Before the Meatpacking District was a glitzy and hollow shopping mall, it was the stroll for countless transgender sex workers. Invisible to many, eradicated fast, those girls can now be seen in the work of two photographers recently come to light.
Jeff Cowen has a collection of five prints in the New York Historical Society's library, taken in the 1980s, showing the working life of the Meatpacking District's sex workers. For more, there is West Side Rendezvous, a book of photos by Katsu Naito, all portraits of the sex workers taken in the early 1990s.
photo: Jeff Cowen
Both artists' photographs show a lost world, desolate streets at the psychic edge of the city, where no one went unless they were looking for something a little bit dangerous. That began to change in the early 1990s. The gay sex clubs had been shut down during the peak of AIDS hysteria, the meatpacking plants were closing, and artists were moving in. No one seemed troubled by the sex workers--some residents felt protected by them--until the tide turned.
In 1992, Hogs & Heifers came to the neighborhood. The faux redneck biker bar immediately attracted celebrities like Brad Pitt and Gwyneth Paltrow. Relations between Hogs and the local working girls were not so hot. When two of the bar’s regular guys were beat up and cut by a group of transgender sex workers, reportedly after they called the girls “niggers” and threw a bottle at them, Hogs owner Alan Dell told New York magazine, “I pioneered this fucking spot. There was nothing here before me… It’s a war zone. There’s nothing I’d like more than for the police to deputize me.” Dell explained how he liked to aim a spotlight on the sex workers from his Bronco, saying, “You flash anything on them and they run like cockroaches.”
The trans girls were afraid to go by Hogs at night. Said one, “They threaten us all the time... It used to be safe for us to come down here and make a living—now we’re losing business.”
photo: Jeff Cowen
By the summer of 2000, the Meatpacking District was just getting fashionable enough that Sex & the City's Samantha moved in. Immediately, she began fighting with the transgender prostitutes noisily throwing shade and kiki-ing outside her windows. Of course, the working girls had been there first, but like many entitled newcomers to gentrifying neighborhoods, Samantha wanted the old-schoolers out.
Over a breakfast of egg-white omelettes, she complained to her cackling friends, “I am paying a fortune to live in a neighborhood that’s trendy by day and tranny by night!” The ugly jokes ensued, the usual “half man, half woman,” “chicks with dicks” commentary.
By the end of the episode, however, Samantha was throwing a rooftop party for the working girls, with Carrie serving a pitcher of “Flirtinis,” and everything was going to be just fine—for Samantha and her pals, anyway.

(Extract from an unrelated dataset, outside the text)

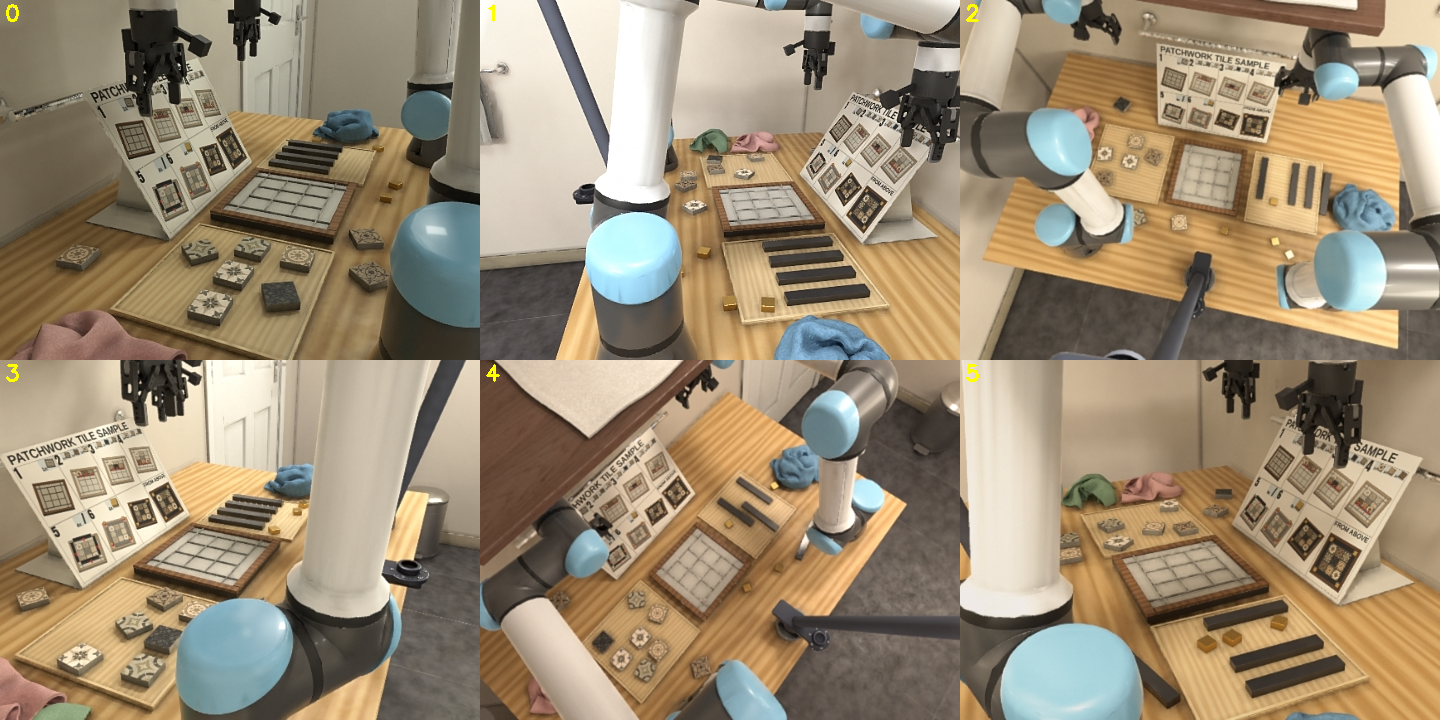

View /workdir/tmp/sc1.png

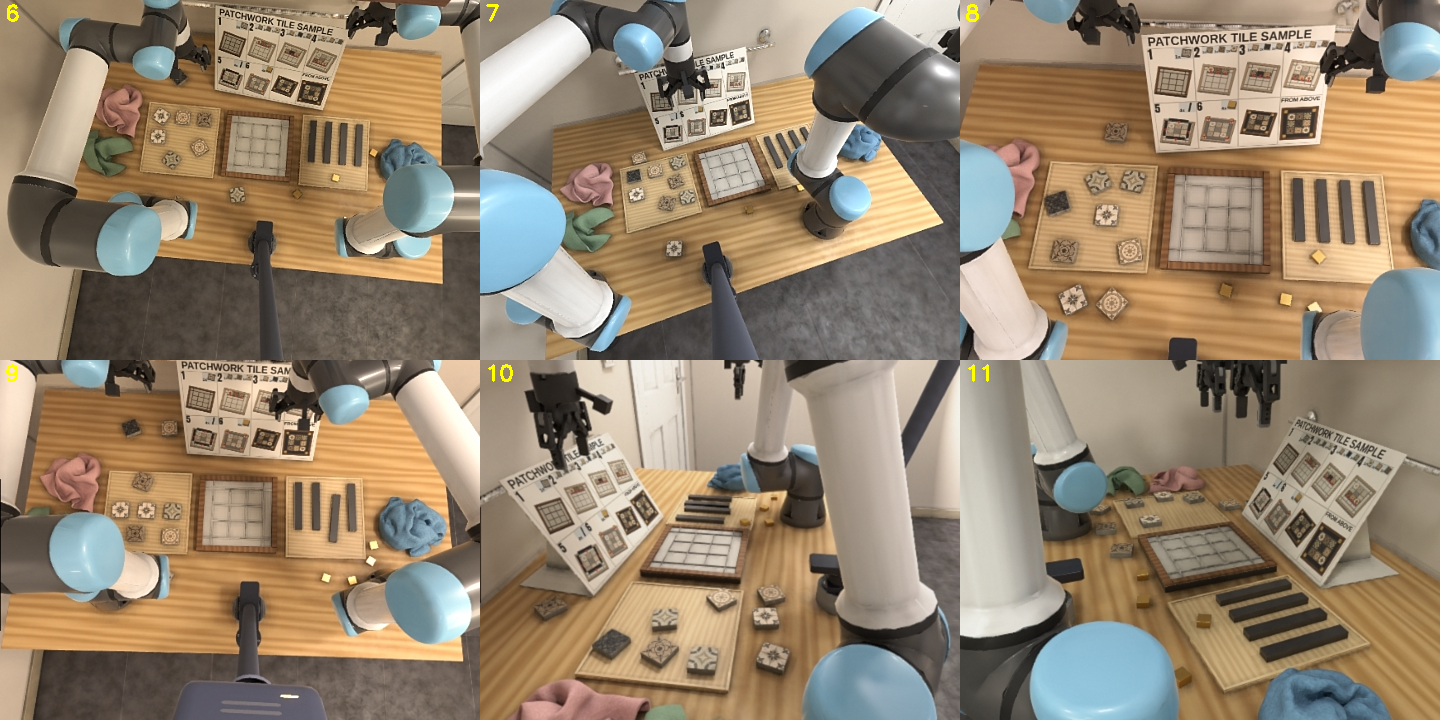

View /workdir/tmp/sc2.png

Just as it did on Bleecker Street, the TV show helped bring a flood of Carrie Bradshaw wannabes to the area, bobble-headed young women tottering over the cobblestones in their Manolos and Jimmy Choos, slipping in the blood and fat. The transgender sex workers were quickly pushed out--by NYPD harassment--and the real-life Samanthas got a good night's sleep.
photo: Katsu Naito
Where did they go, all those working girls? Some no doubt were murdered, as marginalized transwomen too often are. Others found other strolls, in more dangerous neighborhoods. And some, I'm sure, quit the work. It's impossible to say. All we really know is that they're not a part of the High Line views.